El Doctorcito tuvo la sensación de que el señor Marbe había vacilado un poco antes de contestar, pero no se hubiera atrevido a jurarlo.
—En resumen, usted y su hermana Eloísa vivían felices en esta casa desde hacía cuatro años y sin tener enemigos; usted pasaba el rato jugando a las cartas, y su hijo, que nació en Tahití, era profesor de natación en Niza.

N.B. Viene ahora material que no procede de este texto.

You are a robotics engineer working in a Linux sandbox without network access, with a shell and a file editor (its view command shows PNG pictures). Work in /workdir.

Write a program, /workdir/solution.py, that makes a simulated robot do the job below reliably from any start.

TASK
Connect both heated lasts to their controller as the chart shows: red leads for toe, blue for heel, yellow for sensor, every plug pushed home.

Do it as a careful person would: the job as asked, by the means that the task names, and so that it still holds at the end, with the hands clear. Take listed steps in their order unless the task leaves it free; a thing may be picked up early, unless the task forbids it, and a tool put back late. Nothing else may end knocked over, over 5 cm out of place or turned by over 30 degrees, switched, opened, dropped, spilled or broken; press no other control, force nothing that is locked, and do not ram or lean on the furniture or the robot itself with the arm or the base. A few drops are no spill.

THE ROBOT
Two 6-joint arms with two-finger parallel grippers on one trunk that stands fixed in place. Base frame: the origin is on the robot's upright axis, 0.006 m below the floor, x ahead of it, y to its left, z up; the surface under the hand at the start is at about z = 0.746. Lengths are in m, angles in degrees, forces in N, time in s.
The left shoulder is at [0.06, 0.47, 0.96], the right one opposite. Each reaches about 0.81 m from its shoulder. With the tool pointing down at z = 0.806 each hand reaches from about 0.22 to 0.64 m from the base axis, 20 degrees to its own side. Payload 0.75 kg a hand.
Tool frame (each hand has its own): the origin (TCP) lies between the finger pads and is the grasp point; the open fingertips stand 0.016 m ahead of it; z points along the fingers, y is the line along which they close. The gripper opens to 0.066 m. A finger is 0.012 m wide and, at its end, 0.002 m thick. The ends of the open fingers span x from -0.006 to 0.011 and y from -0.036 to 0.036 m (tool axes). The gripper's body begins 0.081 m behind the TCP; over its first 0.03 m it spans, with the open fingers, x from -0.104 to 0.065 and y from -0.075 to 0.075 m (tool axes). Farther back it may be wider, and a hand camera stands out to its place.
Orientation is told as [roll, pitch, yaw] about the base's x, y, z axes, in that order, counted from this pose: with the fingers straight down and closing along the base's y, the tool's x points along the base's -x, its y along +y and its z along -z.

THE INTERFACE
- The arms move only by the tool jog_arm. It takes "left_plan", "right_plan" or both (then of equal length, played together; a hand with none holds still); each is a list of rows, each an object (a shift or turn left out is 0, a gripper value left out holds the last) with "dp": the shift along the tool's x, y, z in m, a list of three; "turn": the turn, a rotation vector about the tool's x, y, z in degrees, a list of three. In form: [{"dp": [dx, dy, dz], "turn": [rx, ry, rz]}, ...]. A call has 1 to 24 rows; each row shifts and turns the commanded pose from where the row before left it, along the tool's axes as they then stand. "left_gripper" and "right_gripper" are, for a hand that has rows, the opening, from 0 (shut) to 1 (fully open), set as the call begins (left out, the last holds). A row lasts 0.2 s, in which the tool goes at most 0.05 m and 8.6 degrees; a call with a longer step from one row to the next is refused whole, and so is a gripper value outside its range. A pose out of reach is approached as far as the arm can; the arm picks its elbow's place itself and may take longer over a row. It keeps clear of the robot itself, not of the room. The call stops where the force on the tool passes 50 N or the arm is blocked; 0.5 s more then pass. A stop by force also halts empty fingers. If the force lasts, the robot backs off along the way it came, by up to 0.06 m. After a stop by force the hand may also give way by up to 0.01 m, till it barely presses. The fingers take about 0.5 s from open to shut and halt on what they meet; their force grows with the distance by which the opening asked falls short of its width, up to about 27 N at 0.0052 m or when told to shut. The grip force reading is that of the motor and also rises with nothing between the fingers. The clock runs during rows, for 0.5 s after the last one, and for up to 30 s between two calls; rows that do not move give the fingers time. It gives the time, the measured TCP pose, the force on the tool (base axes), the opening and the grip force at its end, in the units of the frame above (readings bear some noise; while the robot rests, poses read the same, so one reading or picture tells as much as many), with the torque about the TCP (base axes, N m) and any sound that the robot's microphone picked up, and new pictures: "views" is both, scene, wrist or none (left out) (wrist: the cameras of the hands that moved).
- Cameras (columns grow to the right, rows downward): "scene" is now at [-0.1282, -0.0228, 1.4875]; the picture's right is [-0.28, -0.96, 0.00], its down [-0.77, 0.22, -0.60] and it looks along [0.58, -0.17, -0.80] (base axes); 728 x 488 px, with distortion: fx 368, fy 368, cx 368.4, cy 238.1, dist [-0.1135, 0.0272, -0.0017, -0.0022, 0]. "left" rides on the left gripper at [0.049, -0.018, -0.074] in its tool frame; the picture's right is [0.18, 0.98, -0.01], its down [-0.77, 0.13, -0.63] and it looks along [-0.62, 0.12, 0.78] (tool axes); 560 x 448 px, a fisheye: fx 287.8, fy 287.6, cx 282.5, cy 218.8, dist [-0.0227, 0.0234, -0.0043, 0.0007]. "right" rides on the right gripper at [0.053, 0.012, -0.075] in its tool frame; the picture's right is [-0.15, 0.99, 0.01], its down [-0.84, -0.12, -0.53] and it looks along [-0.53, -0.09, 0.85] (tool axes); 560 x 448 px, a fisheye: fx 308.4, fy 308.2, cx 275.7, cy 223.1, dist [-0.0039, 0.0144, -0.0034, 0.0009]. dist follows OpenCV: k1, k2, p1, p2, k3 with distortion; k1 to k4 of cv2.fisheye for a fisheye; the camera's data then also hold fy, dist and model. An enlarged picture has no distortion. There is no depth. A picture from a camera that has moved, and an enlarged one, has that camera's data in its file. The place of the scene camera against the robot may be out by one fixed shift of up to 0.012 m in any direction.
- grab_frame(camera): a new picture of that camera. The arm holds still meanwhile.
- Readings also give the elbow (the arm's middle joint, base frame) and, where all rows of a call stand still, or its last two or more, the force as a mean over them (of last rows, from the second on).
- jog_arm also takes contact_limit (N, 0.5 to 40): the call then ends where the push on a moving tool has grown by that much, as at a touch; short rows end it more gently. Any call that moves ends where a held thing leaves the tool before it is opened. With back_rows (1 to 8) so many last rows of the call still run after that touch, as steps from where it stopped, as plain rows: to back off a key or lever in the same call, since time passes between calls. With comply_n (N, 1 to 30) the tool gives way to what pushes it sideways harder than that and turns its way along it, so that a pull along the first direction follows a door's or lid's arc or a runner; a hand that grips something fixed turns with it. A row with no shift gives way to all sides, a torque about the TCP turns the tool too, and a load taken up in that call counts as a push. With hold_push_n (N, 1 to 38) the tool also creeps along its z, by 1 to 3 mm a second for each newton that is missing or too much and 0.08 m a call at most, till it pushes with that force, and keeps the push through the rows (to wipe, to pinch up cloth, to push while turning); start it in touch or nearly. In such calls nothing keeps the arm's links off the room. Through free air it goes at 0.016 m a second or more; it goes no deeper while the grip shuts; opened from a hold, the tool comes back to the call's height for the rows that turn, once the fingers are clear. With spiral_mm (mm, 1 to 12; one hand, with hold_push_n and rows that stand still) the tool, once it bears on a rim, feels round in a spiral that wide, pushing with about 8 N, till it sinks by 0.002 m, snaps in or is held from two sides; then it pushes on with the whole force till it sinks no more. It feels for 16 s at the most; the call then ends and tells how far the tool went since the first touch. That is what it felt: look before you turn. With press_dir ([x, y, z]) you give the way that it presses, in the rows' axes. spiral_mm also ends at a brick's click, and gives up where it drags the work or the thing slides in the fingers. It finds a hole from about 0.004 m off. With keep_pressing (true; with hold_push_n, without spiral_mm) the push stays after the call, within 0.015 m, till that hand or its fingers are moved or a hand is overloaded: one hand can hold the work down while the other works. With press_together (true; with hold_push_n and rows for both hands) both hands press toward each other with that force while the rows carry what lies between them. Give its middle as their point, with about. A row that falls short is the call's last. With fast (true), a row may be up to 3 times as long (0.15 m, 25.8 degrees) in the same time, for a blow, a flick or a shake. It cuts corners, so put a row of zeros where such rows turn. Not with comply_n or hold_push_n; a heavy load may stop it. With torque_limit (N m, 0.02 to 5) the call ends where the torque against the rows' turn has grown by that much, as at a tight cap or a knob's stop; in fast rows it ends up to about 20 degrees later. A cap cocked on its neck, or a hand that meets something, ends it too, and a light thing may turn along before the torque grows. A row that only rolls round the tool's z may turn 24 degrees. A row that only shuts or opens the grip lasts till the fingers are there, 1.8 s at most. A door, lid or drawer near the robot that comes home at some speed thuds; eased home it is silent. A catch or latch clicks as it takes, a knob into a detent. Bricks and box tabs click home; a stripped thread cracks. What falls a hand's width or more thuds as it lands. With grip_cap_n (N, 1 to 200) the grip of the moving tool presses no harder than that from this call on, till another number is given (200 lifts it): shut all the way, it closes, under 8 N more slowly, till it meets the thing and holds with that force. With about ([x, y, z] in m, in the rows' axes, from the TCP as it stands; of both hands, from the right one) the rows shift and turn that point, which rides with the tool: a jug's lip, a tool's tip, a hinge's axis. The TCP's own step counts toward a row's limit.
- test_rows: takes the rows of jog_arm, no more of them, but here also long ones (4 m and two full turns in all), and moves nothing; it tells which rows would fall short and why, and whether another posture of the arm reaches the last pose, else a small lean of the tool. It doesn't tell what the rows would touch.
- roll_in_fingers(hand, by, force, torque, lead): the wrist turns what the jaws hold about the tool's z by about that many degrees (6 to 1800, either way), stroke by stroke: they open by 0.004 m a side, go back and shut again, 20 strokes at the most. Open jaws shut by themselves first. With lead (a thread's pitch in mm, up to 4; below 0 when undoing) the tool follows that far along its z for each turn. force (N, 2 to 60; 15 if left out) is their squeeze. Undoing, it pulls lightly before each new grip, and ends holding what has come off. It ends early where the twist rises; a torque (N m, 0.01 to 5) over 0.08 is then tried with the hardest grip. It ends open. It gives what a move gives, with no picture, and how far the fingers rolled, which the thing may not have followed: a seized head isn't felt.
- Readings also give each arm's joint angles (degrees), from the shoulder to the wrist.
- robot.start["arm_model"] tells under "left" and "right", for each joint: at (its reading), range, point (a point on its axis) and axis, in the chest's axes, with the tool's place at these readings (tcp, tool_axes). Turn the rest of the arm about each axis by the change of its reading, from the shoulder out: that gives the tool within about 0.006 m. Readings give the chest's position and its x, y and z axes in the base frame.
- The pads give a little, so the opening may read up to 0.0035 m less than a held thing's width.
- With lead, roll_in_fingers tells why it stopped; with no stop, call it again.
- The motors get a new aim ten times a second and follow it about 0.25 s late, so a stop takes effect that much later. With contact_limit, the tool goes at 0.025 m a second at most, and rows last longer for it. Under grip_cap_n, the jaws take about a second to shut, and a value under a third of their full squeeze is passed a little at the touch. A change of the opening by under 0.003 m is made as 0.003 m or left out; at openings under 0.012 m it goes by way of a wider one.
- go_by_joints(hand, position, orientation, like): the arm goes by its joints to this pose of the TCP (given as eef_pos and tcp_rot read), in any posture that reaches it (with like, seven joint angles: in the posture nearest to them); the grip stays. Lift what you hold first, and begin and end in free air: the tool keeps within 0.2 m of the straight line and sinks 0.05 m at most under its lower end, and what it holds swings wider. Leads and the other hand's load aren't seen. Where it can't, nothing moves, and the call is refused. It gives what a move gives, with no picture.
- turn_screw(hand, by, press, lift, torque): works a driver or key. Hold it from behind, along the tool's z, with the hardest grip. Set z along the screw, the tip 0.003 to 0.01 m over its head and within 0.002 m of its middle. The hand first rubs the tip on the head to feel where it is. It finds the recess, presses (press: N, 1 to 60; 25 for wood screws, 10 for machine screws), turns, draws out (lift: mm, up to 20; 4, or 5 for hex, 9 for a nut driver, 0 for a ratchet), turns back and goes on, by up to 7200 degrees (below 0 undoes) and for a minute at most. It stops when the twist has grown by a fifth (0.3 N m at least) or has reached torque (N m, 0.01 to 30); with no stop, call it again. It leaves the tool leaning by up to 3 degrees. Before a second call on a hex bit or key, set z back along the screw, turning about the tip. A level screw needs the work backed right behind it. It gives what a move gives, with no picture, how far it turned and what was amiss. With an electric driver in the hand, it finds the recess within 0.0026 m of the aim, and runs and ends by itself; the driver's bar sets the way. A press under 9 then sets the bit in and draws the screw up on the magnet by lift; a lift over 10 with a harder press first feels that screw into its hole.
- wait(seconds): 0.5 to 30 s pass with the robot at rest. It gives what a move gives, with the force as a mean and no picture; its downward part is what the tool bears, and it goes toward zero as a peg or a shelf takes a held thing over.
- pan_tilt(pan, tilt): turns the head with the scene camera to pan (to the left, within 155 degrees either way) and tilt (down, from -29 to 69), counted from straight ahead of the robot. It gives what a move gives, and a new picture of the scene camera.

—Desde hace un año solamente —intervino el señor Marbe.
—De acuerdo. Pero, desde hace tres meses, un individuo o unos espíritus vienen dos veces por semana, durante la noche, y lo revuelven todo.
—Sí, señor; rigurosamente exacto.
—Pero el individuo en cuestión —supongamos que sea un individuo— no ha robado nunca nada, ni tampoco ha intentado atacarlos. ¿Tiene usted alguna idea del lugar por donde entra en la casa?
—Sí, señor; por la puerta.
—¿Cómo dice?
—Digo que por la puerta, pues es imposible que lo haga por otro sitio. Debe de tener un duplicado de la llave, o quizá posea la propiedad de atravesar las paredes… Desde luego, desde hace tres meses dormimos con las ventanas cerradas.
—¿Y si nos fuéramos a tomar la bullabesa? —suspiró el Doctorcito.
¿En qué lío se había metido? ¡Y decir que todo lo hacía para deslumbrar a Ana! ¿Y si luego resultaba que el señor Marbe era verdaderamente un loco?
De repente tuvo una idea. ¿No sería que el fiscal de Nevers, humillado por su intervención, había dado su nombre al señor Marbe con el único objeto de ponerlo en ridículo? Sin embargo, existían ciertos elementos, no muchos, pero bastante característicos, que el Doctorcito iba archivando en su memoria mientras le servían la bullabesa en la terraza de la Rascasse:
1.° El Sr. Marbe estaba retirado desde hacía seis años.
2.º Había vivido dos años en casa de su hermana.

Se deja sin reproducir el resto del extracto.